Salfit

Salfit
Other transcription(s)
 • Arabic سلفيت
 • Also spelled Salfeet (official)
Salfeet (2010)
Salfit
Location of Salfit within the Palestinian territories
Coordinates:
Governorate Salfit
Government
 • Type Municipality
 • Head of Municipality Tahseen Slimi
Area
 • Jurisdiction 4,000 dunams (4.0 km2 / 1.5 sq mi)
Population (2007)
 • Jurisdiction 8,796
Website www.salfeet.org

Salfit also spelled Salfeet (Arabic: سلفيت‎) is a Palestinian town in the central West Bank. Salfit is located at an altitude of 570 meters (1,870 ft) in the central Samarian highlands adjacent to the Israeli settlement of Ariel. According to the Palestinian Central Bureau of Statistics, the City had a population of 8,796 in 2007.[1] Salfit was given municipality status In 1955.[2] It has been administered by the Palestinian Authority since the 1995 Interim Agreement on the West Bank and the Gaza Strip and has served as the district capital of the Salfit Governorate since then.[3]

Contents

Etymology

The word "Salfit" is a Canaanite word which means "basket of grapes" (Sal meaning "basket and fit meaning "grapes".)[2] The historic city of Salfit has many monuments that link the modern town to a Canaanite, Israelite, Samaritan, Roman and Islamic heritage.

Economy

Salfit is a major administrative and commercial center for the dozens of villages surrounding it.
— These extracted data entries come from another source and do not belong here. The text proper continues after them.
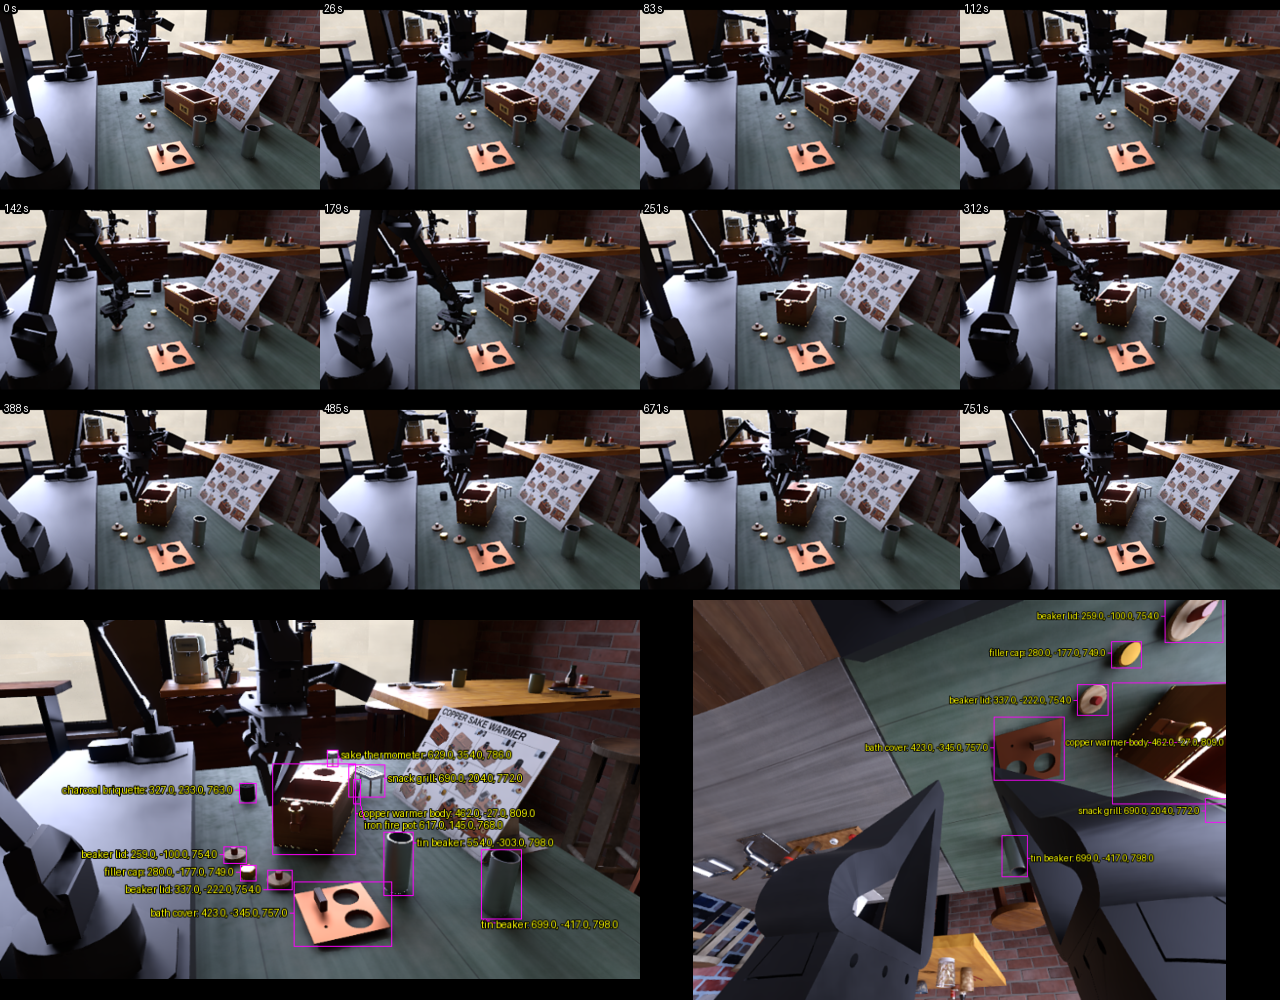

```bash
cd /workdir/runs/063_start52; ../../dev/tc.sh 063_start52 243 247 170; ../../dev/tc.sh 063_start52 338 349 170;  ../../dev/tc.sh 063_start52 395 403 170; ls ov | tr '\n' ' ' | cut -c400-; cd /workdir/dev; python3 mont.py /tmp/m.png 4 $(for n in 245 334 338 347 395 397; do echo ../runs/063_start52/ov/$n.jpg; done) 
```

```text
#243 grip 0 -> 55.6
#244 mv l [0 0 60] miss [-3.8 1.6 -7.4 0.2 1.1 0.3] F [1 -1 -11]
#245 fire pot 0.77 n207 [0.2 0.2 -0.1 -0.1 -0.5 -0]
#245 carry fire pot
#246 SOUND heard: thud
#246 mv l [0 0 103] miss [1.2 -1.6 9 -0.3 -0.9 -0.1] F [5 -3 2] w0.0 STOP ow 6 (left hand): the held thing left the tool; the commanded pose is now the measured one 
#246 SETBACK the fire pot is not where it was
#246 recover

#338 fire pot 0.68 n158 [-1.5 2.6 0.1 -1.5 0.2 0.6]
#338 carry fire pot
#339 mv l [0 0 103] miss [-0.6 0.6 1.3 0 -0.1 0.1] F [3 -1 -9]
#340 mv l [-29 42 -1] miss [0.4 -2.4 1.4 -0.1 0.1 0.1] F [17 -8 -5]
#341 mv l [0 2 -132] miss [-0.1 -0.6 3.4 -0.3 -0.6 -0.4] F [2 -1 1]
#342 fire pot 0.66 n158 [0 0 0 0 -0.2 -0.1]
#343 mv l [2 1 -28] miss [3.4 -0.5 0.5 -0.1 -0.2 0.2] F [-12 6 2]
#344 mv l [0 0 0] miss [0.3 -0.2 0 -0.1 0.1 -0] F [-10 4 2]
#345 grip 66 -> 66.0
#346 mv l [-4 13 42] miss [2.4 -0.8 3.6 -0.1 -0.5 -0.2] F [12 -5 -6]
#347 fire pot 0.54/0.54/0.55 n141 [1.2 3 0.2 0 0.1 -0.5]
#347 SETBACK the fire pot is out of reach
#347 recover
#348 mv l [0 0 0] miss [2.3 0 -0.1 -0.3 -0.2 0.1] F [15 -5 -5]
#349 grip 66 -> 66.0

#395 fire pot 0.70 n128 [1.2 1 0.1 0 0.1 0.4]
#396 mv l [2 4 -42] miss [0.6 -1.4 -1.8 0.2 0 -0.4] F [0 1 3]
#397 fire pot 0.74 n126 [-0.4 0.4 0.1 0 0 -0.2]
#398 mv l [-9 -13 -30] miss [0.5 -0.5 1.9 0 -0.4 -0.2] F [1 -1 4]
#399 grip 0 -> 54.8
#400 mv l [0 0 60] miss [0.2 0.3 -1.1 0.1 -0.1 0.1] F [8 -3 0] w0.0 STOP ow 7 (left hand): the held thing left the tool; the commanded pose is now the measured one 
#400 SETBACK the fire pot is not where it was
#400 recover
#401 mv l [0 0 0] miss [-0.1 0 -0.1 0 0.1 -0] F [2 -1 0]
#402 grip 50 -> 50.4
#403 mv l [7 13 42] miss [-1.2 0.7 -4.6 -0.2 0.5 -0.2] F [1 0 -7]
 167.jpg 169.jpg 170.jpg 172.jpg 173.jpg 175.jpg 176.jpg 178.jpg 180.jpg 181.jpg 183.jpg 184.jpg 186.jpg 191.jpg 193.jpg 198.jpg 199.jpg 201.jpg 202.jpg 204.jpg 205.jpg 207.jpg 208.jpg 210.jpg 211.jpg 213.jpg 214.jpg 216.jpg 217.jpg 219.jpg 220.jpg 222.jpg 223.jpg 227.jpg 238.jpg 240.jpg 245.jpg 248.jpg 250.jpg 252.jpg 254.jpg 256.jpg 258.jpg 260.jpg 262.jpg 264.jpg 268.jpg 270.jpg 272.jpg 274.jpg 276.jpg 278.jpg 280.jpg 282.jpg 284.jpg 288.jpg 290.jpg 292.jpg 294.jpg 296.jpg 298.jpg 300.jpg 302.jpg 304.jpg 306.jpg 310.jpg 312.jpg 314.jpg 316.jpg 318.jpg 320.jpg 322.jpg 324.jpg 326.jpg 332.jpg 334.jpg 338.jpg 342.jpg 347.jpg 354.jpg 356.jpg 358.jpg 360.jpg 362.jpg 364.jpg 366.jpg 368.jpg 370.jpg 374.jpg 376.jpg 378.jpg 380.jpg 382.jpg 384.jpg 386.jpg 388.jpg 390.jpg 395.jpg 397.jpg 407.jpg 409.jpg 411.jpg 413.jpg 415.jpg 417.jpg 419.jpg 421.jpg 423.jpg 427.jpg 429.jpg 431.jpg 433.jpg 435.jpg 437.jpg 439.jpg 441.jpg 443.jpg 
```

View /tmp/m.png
However, the route for Palestinians from Salfit's northern dependencies has been sealed off by the Israel Defense Forces because of a bypass road for the settlement of Ariel crossing the main road.[4] There are several governmental offices and institutions in the city. The educational of the Salfit's children is carried out in four modern schools for male and female in addition to Al-Quds Open University.[5] Salfit is also a well-known area in the field of stone cutting and marble.[2] An industrial zone was established on 200 dunums of land at the east end of Salfit.[2]

The Salfit Governorate is the largest olive oil producer in the Palestinian territories, producing 1,500 tons annually.[6] Zaytoun, the Palestinian Olive Tree Association, is active with Palestinian Agricultural Relief Committees (PARC) in Salfit to improve the quality and sales of Palestinian Olive oil.[7] Salfit is located just across a valley to the south of the Israeli settlement of Ariel and around 1/3 the population of Ariel, about midway between Nablus and Ramallah.

On 30 May 2008 the US Consulate General in Jerusalem presented 700 books and 100 magazines for a new library at the Community-Based Learning Center in Salfit and the ceremony was attended by the PA Ministry of Youth and Sports official, Hussein Azzam, Deputy Governor of Salfit, Nawaf Souf.[8] The Community Center is located on al-Madares Street in Salfit and was established by Relief International Schools Online (RISOL) in 2007

The Salfit Hospital was completed in 2006. While the Salfit Governorate is not the most heavily populated of the West Bank, with an estimated population at about 80,000, Salfit was isolated from the other Palestinian medical facilities, the closest Government Hospitals were in Nablus, Tulkarem and Ramallah at more than one-hour drive away.[9]

Water treatment plant

There are a large number of water springs in and around the city but they unable to cope with the growing demand of the city. For the past nine years, the municipality has been trying to build a waste-water treatment plant to service the residents of Salfit town.[10] In July 2007 the House of Water and Environment (HWE) of Ramallah produced a report the “Assessment of the Impact of Pollution Sources on the Water Environment and the Lives of the Residents in the Northern West Bank, Palestine”.[11]

The plant was supposed to be built on Salfit Governorate land 13 kilometers (8.1 mi) from the town of Salfit. The municipality received a grant of 22 million euros from the German government to build the plant and a mainline pipe to the town but the Israeli Defense Forces (IDF) stopped the construction of the building and seized all the equipment because it allegedly would interfere with Israel's nearby Jewish settlements.[12] The equipment was returned only 18 months later. As a result, the town had to take out a loan to buy a new piece of land eight kilometers closer to its outskirts and another loan of 2 million euros to move the pipes and the electricity cables. Although Israel approved the new site of the plant, the planned West Bank Barrier will now separate Salfit from the sewage plant.[12]

In May 2006 international human rights organizations were called to witness sewage of Ariel settlement running into the agriculture valleys north of the city and damaging the surrounding agriculture and environment.[13]